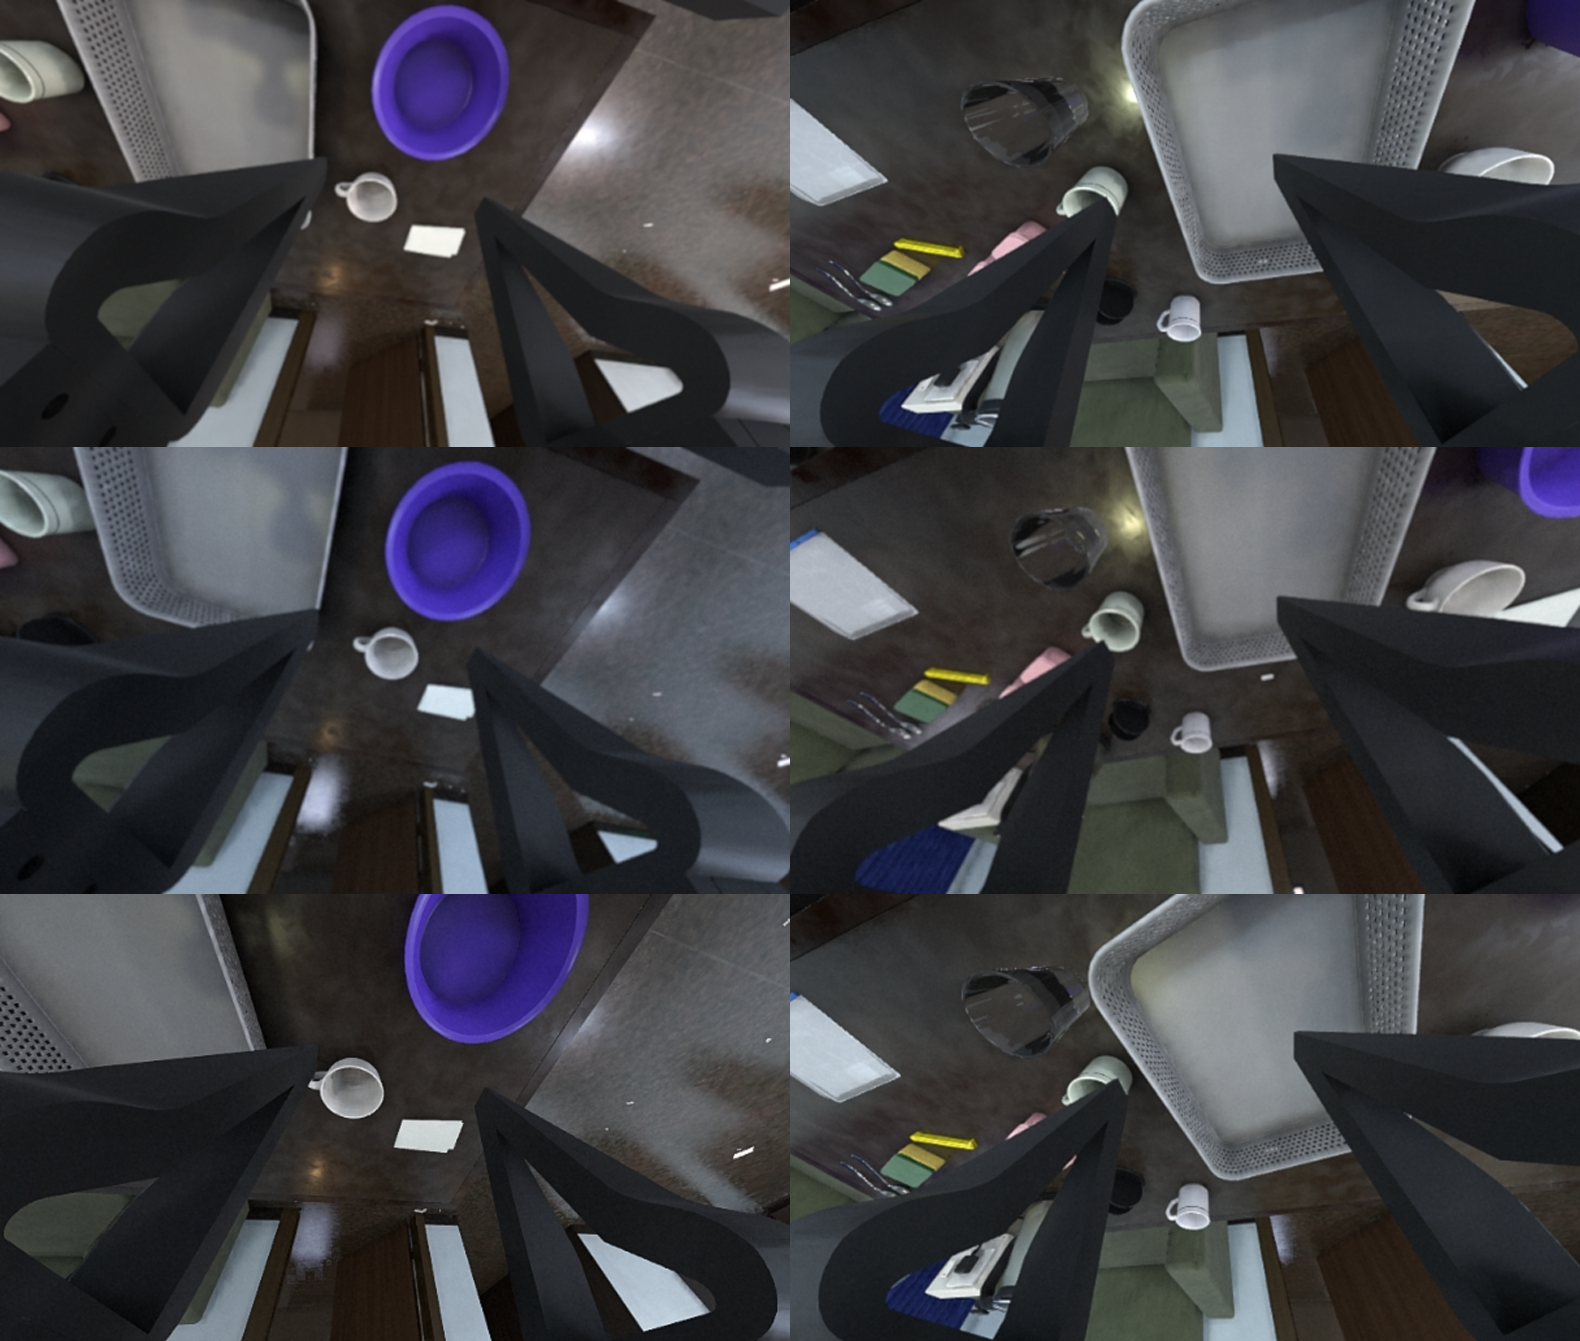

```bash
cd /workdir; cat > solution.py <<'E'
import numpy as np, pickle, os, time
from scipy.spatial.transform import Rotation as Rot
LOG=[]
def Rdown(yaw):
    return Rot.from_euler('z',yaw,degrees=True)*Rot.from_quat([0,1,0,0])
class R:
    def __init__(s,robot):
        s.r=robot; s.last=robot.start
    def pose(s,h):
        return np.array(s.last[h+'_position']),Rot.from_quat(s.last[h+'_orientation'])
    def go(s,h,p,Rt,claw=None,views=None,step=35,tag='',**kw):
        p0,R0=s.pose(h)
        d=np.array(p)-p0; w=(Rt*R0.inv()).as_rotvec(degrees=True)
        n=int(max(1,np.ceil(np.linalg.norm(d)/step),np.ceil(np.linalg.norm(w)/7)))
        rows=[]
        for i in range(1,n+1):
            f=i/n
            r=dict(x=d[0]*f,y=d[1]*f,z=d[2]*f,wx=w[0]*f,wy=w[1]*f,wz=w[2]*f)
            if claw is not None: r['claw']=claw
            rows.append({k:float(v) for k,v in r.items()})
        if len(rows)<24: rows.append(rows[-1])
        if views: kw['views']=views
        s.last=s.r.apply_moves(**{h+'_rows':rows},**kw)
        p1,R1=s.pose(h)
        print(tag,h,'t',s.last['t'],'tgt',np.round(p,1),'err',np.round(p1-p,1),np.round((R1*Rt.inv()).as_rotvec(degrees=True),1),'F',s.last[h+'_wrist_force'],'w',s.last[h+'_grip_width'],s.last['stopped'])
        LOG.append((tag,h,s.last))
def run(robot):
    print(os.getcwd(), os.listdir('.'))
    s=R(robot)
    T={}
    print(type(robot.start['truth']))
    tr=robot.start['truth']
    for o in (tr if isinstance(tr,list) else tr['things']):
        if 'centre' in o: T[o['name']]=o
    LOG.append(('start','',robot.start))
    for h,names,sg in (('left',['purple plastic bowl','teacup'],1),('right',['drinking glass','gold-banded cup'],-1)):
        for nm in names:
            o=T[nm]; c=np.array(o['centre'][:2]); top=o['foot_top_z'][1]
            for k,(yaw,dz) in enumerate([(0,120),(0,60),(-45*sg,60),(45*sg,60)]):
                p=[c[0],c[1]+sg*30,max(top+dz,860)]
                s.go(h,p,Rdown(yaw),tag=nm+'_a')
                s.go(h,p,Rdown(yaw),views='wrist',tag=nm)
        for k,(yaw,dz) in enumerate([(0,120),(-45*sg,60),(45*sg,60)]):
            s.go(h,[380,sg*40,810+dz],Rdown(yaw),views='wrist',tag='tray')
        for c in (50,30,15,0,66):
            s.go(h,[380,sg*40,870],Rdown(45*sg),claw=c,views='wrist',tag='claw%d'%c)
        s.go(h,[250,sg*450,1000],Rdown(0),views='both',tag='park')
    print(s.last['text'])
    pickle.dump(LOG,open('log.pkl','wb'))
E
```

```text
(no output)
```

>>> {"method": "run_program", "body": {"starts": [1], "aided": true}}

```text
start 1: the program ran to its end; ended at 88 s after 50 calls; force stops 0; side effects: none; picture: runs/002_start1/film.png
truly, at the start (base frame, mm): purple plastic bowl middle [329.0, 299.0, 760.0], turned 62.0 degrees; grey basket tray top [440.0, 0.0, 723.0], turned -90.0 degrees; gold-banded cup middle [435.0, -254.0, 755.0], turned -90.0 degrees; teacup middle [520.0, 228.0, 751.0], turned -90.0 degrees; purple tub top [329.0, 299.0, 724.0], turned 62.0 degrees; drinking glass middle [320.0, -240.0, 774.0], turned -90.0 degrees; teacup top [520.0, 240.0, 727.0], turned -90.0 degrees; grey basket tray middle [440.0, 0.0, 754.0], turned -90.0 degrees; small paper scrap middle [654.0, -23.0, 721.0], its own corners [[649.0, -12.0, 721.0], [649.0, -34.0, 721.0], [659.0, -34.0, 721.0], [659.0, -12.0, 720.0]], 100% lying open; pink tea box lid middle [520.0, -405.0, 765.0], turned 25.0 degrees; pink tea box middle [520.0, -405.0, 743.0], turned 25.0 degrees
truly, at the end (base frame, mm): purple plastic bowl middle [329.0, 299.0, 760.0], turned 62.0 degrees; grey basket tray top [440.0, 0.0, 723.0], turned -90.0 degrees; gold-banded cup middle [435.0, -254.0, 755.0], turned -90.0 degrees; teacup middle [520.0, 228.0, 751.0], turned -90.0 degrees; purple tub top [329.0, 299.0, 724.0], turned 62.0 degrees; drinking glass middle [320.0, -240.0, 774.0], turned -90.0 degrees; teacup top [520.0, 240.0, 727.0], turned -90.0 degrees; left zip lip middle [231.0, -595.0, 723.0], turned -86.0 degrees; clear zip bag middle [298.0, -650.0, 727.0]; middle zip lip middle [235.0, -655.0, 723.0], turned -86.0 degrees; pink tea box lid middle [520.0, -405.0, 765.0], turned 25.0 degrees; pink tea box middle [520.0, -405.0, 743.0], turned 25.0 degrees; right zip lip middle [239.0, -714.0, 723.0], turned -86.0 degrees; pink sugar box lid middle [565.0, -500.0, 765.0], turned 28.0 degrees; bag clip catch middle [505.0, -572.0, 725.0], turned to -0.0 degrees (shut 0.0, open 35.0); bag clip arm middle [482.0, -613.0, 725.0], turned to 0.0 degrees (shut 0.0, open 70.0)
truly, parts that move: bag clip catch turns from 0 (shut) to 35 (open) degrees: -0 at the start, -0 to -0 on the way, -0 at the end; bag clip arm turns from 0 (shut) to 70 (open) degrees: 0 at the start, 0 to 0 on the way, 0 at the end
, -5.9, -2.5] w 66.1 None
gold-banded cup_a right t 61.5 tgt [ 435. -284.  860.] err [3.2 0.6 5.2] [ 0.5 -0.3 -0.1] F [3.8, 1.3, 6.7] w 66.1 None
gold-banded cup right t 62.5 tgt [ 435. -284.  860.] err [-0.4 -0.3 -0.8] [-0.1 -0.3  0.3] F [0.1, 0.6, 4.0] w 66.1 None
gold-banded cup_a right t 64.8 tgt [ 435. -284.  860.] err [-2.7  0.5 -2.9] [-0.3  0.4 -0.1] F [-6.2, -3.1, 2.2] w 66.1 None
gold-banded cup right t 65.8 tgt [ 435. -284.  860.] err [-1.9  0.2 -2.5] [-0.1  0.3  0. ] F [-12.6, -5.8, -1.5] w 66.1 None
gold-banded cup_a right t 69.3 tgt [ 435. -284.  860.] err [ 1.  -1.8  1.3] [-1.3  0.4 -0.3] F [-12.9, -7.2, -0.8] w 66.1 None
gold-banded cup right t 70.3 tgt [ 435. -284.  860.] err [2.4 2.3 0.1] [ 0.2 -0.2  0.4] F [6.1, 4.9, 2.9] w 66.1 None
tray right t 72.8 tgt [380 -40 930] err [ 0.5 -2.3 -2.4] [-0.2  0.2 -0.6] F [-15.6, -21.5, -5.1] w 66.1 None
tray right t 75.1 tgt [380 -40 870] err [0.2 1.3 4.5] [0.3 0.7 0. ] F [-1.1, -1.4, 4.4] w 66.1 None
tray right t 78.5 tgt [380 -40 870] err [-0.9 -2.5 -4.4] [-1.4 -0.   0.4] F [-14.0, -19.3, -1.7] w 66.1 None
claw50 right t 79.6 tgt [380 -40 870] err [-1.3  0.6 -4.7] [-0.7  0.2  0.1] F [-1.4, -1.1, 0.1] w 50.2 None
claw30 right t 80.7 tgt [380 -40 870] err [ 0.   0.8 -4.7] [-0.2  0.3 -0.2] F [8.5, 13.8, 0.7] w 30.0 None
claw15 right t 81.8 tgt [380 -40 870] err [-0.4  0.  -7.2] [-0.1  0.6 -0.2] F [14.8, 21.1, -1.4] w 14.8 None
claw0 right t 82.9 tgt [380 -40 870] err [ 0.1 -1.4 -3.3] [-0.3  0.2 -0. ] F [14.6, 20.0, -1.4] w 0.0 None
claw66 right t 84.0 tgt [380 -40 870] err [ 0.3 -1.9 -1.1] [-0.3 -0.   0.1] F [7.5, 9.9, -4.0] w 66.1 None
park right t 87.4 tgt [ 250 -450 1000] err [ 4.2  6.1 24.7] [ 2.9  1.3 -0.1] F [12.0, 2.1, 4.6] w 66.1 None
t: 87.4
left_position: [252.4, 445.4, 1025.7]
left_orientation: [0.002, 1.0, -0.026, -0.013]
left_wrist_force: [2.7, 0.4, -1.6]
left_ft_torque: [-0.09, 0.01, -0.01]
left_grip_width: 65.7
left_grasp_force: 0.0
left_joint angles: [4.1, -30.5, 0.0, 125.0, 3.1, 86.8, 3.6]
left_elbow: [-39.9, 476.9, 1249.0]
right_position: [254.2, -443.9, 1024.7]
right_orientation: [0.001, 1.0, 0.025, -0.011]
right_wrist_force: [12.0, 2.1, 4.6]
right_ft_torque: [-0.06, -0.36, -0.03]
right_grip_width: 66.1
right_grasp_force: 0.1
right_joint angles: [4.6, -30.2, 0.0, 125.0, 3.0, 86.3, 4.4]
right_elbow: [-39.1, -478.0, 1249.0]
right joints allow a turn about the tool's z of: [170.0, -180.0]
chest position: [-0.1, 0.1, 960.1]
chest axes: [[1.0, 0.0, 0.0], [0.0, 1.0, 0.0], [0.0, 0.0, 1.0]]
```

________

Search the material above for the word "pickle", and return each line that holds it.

import numpy as np, pickle, os, time
    pickle.dump(LOG,open('log.pkl','wb'))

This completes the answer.